We've all been told that depression is an imbalance in chemicals (neurotransmitters) in the brain. This has been the rationale behind the use of medications classified as antidepressants. 

I wouldn't be able to tell you the number of times that I have sat with patients, faithfully drawing out the following diagram to explain how their medication is thought to work.  Prozac, one of the SSRIs (Selective Serotonin Re-uptake Inhibitors) and others in this group of medications are thought to work in the following way.

The idea is that when a nerve signal is passed from one nerve to the next (at the synapse), the signal changes from an electrical impulse to a chemical message.  Serotonin (in this case) which exists in packets called vesicules,... is released into the gap (synaptic cleft) between the nerves. This  propogates a continuation of the electrical impulse down the next nerve. Simple right? The electrical impulse arrives at the end of the nerve. To jump the gap to the next nerve, the body uses a chemical message. So the electricity arrives and causes the vesicles floating around at the nerve ending to be pushed up to the membrane, to fuse and release their contents and viola! serotonin is released in the gap causing a nerve signal to be passed on to the next nerve.

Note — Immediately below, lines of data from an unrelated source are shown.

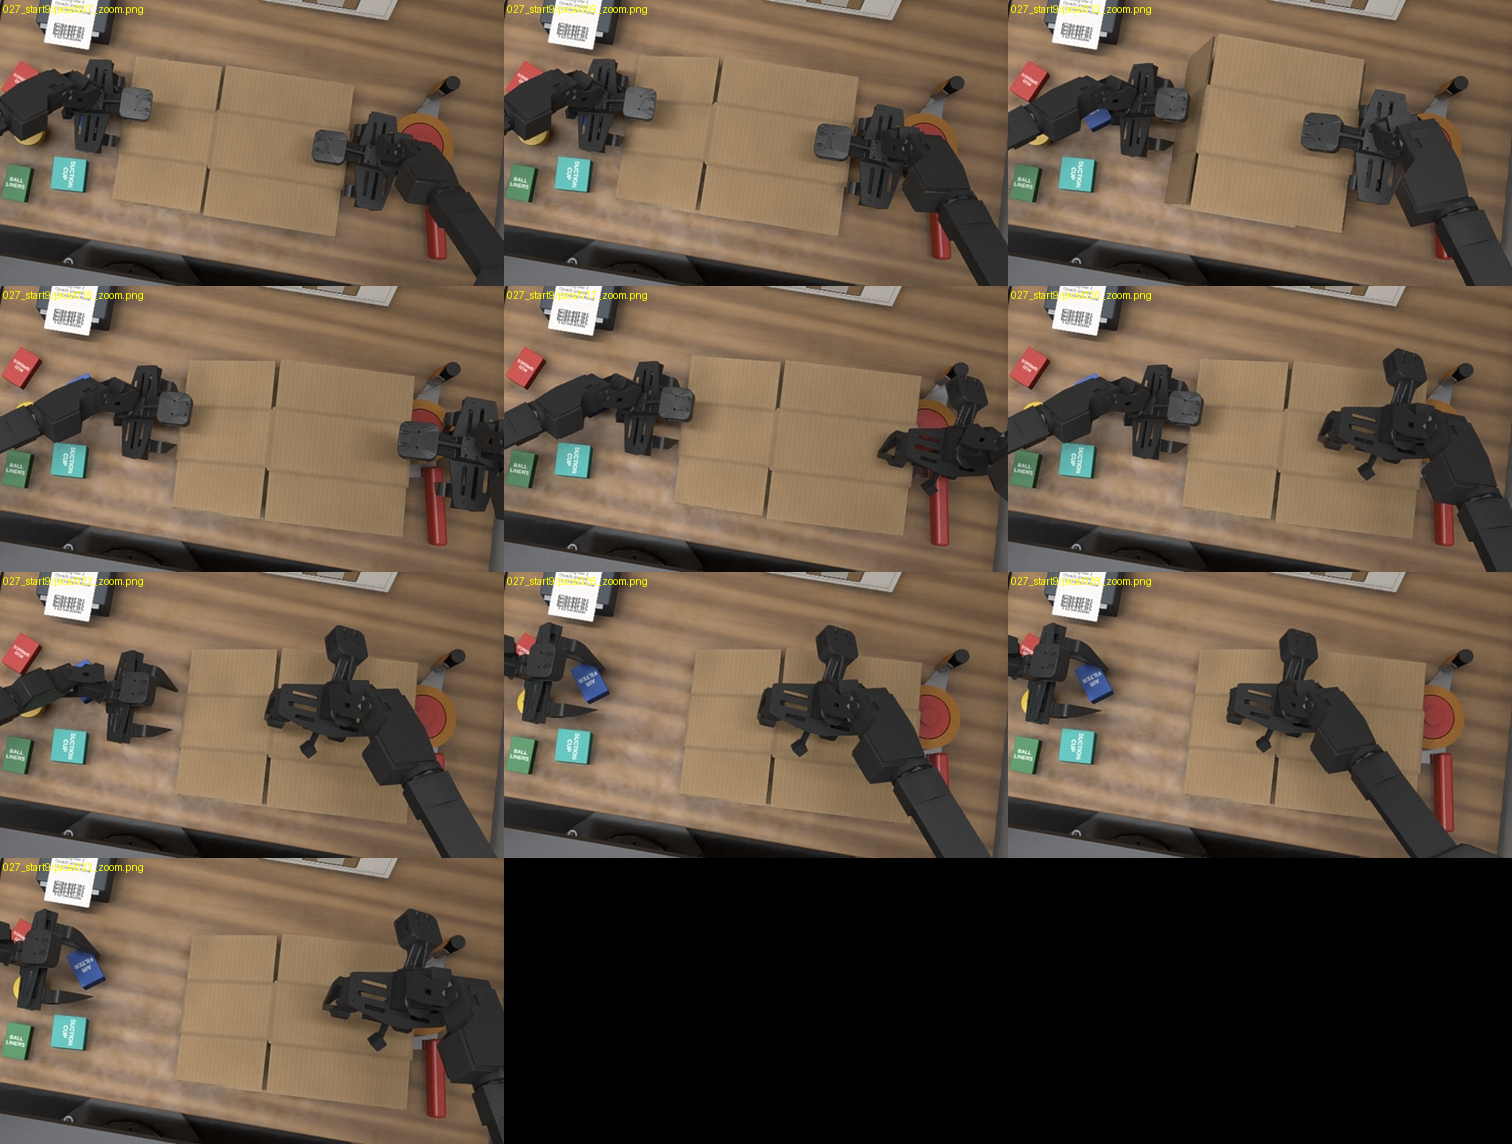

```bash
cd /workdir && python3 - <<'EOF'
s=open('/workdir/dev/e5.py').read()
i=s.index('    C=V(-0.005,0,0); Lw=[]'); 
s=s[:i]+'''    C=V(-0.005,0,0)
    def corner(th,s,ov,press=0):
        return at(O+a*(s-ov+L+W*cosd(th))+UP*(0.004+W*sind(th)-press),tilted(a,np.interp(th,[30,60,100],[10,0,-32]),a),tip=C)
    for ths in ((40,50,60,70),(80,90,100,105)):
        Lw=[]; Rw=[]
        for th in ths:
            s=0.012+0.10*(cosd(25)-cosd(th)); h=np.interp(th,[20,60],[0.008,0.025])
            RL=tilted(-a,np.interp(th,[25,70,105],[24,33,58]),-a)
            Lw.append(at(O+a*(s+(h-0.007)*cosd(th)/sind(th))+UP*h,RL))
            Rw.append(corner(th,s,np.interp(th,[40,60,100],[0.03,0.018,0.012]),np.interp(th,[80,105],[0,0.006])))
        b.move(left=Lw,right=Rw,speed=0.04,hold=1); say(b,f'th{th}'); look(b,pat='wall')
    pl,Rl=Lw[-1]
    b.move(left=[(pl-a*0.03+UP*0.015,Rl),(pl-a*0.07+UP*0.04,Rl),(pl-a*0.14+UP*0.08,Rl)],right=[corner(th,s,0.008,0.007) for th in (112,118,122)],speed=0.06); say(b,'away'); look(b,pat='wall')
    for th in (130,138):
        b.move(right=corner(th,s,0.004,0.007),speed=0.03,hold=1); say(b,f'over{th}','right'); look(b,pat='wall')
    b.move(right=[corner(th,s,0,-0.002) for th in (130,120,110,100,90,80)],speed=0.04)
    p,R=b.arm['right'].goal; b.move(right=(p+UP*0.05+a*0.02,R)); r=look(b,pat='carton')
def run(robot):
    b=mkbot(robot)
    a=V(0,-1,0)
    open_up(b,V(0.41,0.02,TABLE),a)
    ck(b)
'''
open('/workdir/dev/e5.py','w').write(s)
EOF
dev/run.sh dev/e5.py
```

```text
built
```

And then we know that the body is smart, and once the message has been passed on, that serotonin in the gap is sucked back up into the cell that put it there and repackaged and reused. 

If we assume that depression is caused by not enough firing of these "serotonergic" nerves (nerves using serotonin to jump the synaptic gap) how would we increase nerve firing? Well one way would be to stop the body from recycling the serotonin in the gap at the speed that it usually does. SSRI mediations like Prozac are thought to block receptors that suck up the Serotonin and repackage it to go through the process all over again. (Our bodies are wonderfully efficient and will recycle all sorts of things). 
And this is what I have been drawing for patients. For years I have been telling them this is what is happening when they take Prozac and medicines like it (the SSRIs). I have been telling them this, because this is what we believed in medicine. 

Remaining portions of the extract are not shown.